Hold the train. I could make out his latecomer’s face, as the doors tintinnabulated and converged. He was smiling. This was the train he needed to catch. This was his quarry. Never mind hindrances that developed, the door being closed, the conductor shuttering his window, the train beginning to move, Hold the train. I wish he’d said something more compelling, such as Behold, the Lord maketh the earth empty, and maketh it waste, turneth it upside down, scattereth abroad the inhabitants thereof.

I looked up from the Apologia, saw him smiling. I knew right away. I didn’t want to know. But, like I’ve been trying to tell you, my heart was crenelated with scars of foreknowledge. He was making for that spot where the plates of the two cars abutted. A bisection of chains to keep away the foolhardy. The train lurched forward, I saw the smiler disappear out of the region of my peripheral vision, like a bird of air lifting off. He wore a smile, he grabbed for the chain, got one leg up, his shopping bag went under, there was a silence, there was exertion, he fumbled for the bag slipping down between the cars, there was a span of blackness, there was the third rail, and then he was tumbling after his possessions, down there.
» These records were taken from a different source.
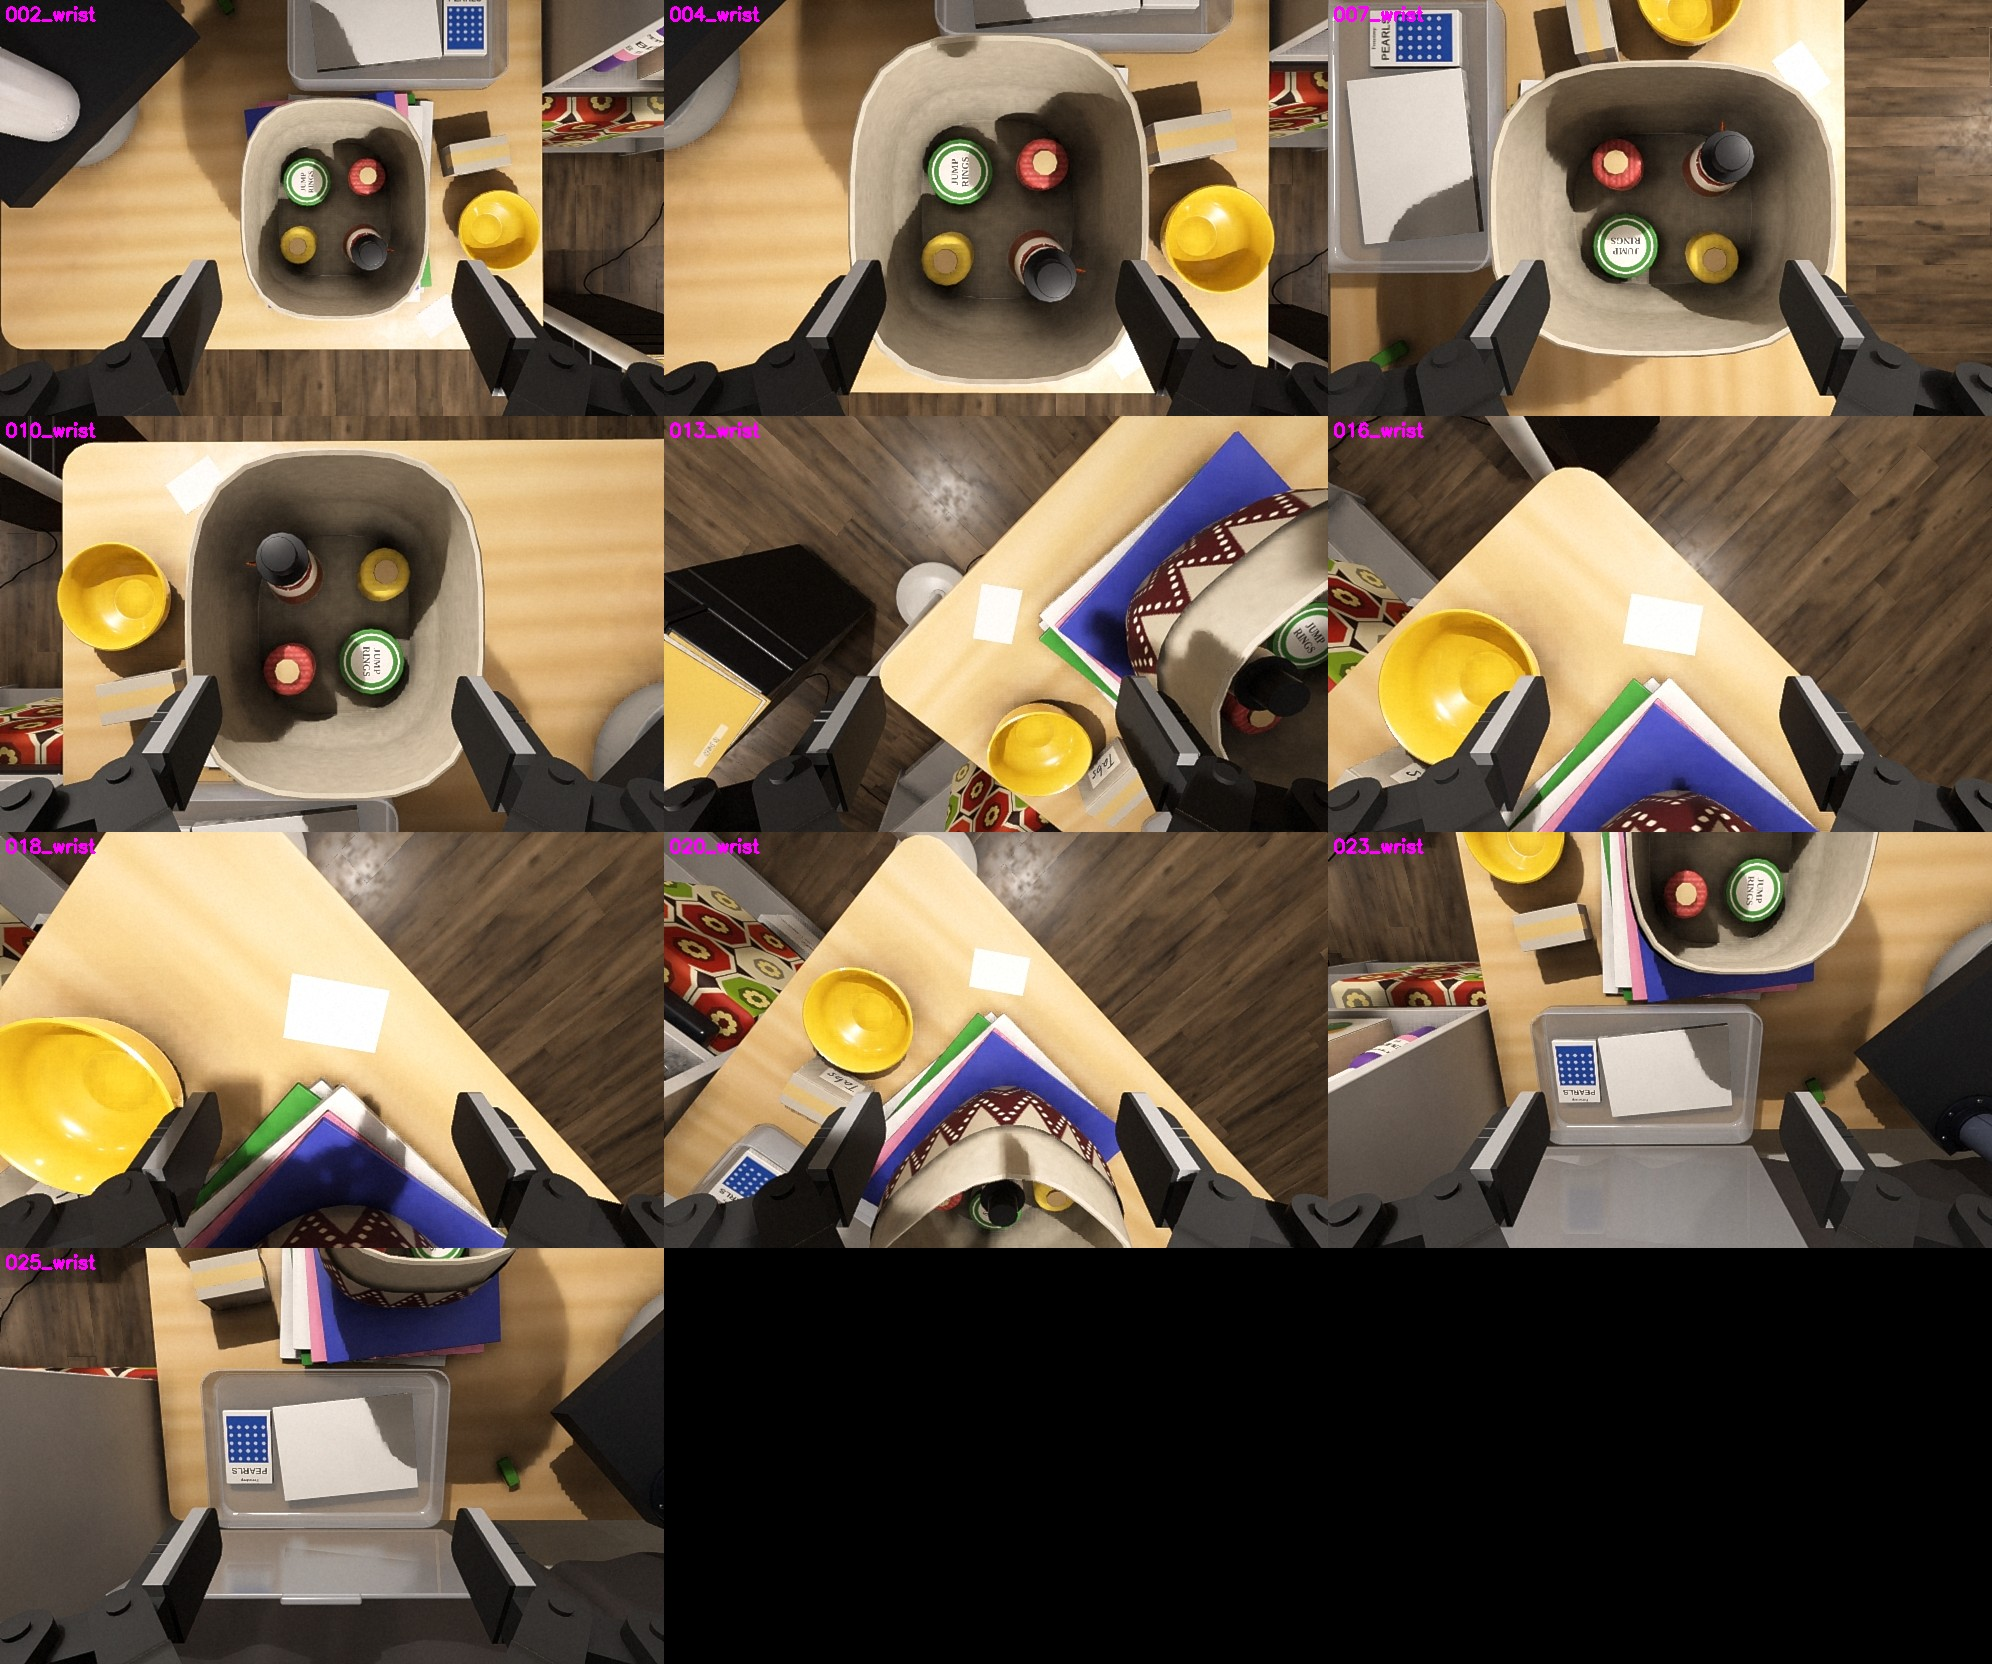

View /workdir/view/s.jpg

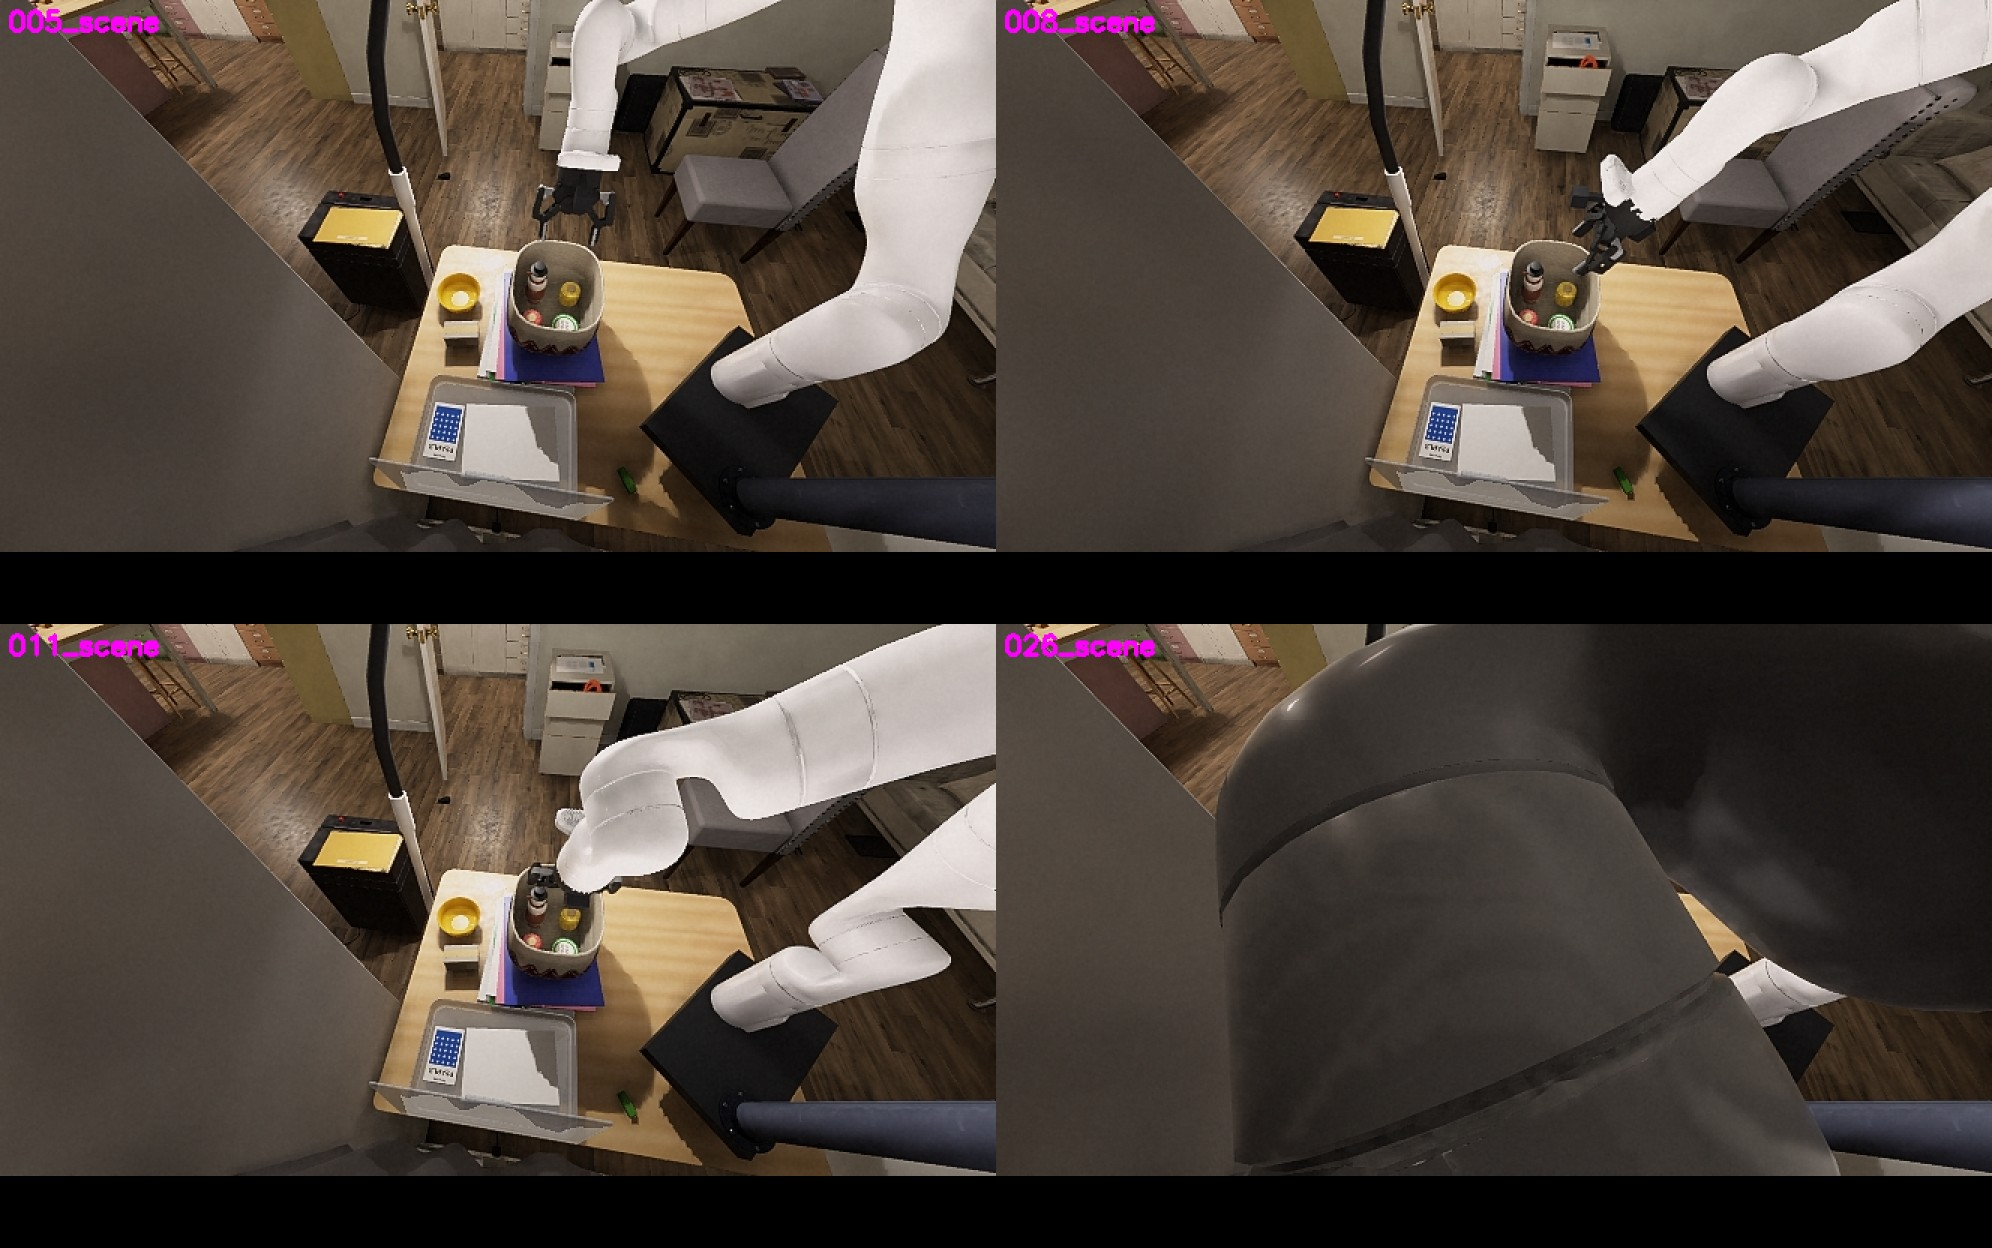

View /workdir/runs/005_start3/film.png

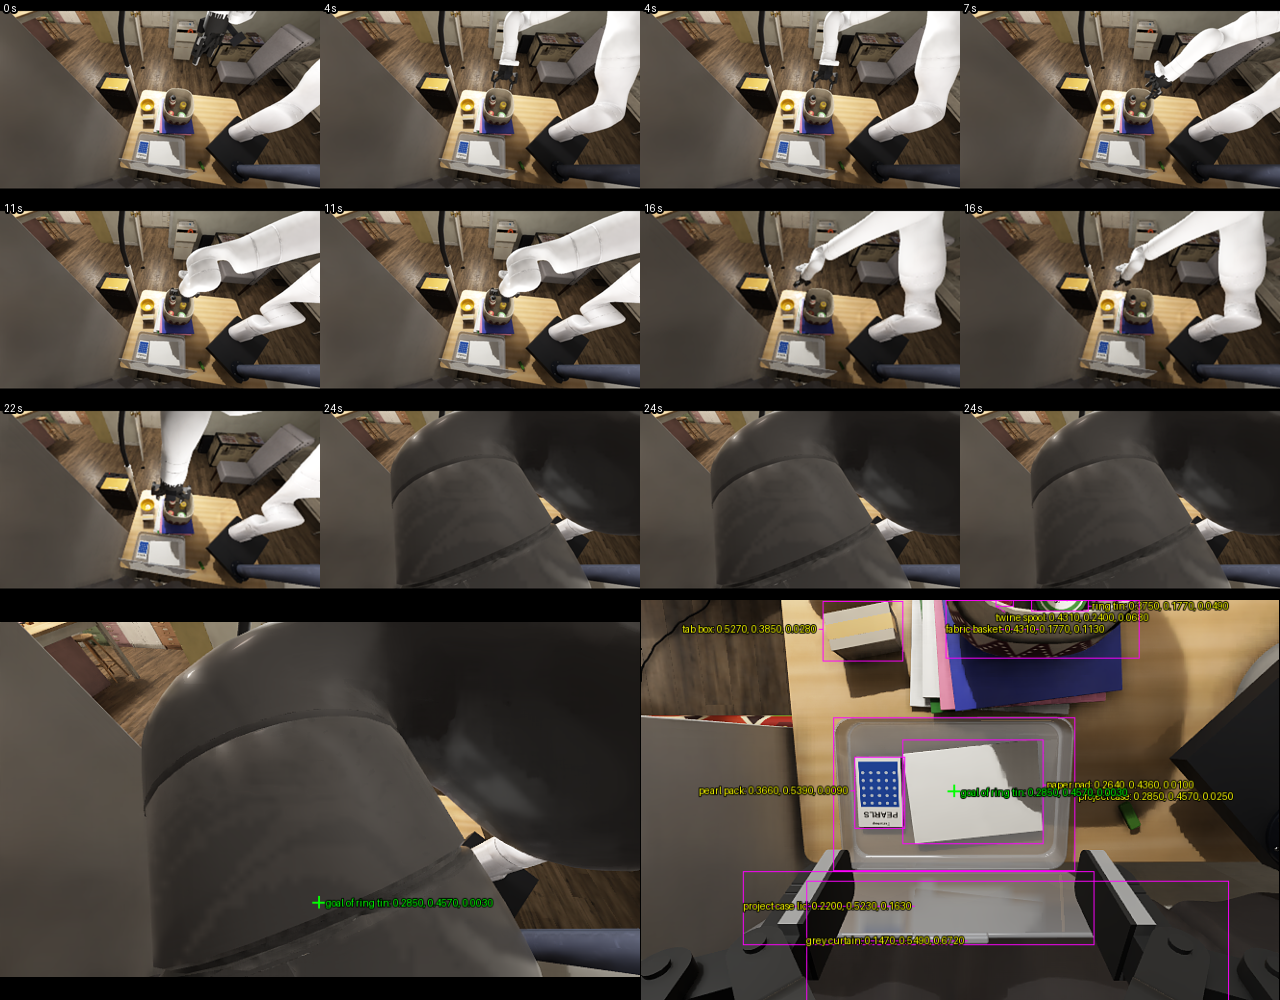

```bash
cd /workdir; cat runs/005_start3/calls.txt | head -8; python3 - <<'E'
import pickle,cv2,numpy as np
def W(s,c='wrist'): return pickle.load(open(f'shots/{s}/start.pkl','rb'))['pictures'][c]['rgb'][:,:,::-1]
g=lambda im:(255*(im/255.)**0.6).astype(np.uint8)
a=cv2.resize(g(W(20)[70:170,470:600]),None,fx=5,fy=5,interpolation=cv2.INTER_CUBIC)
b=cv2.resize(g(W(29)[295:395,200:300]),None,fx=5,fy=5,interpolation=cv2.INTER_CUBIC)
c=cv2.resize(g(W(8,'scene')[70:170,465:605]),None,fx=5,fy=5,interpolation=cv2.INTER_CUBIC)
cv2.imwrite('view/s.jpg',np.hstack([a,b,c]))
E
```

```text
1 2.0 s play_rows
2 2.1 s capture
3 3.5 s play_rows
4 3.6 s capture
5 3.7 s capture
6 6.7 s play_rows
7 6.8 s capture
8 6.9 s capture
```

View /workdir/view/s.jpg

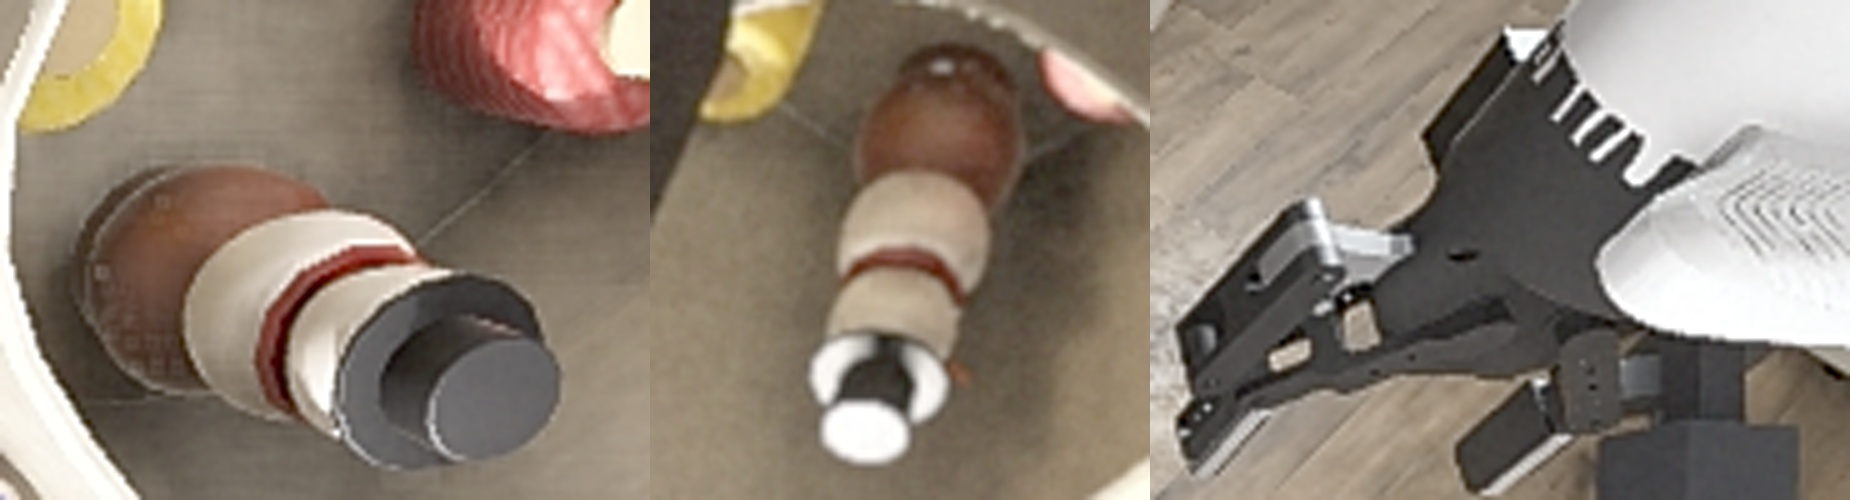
Between platform and train. Holy God. The Apologia fell out of my hands. When my sons are grown up, I would ask you, O my friends, to punish them. Just as I saw him lifting off, as in falconry, out of the margin of my weak eyes, I was up off the bench, the train jumped, and there was that awful hydraulic exhalation that means this conveyance is not going to move for a while, this train has met impediment upon the tracks. The entire system of trains, all the hundreds of miles of it, all Gotham knew at once what it had done; its daily imaginings again included gristle, sinew, marrow, plasma. There had been an incident.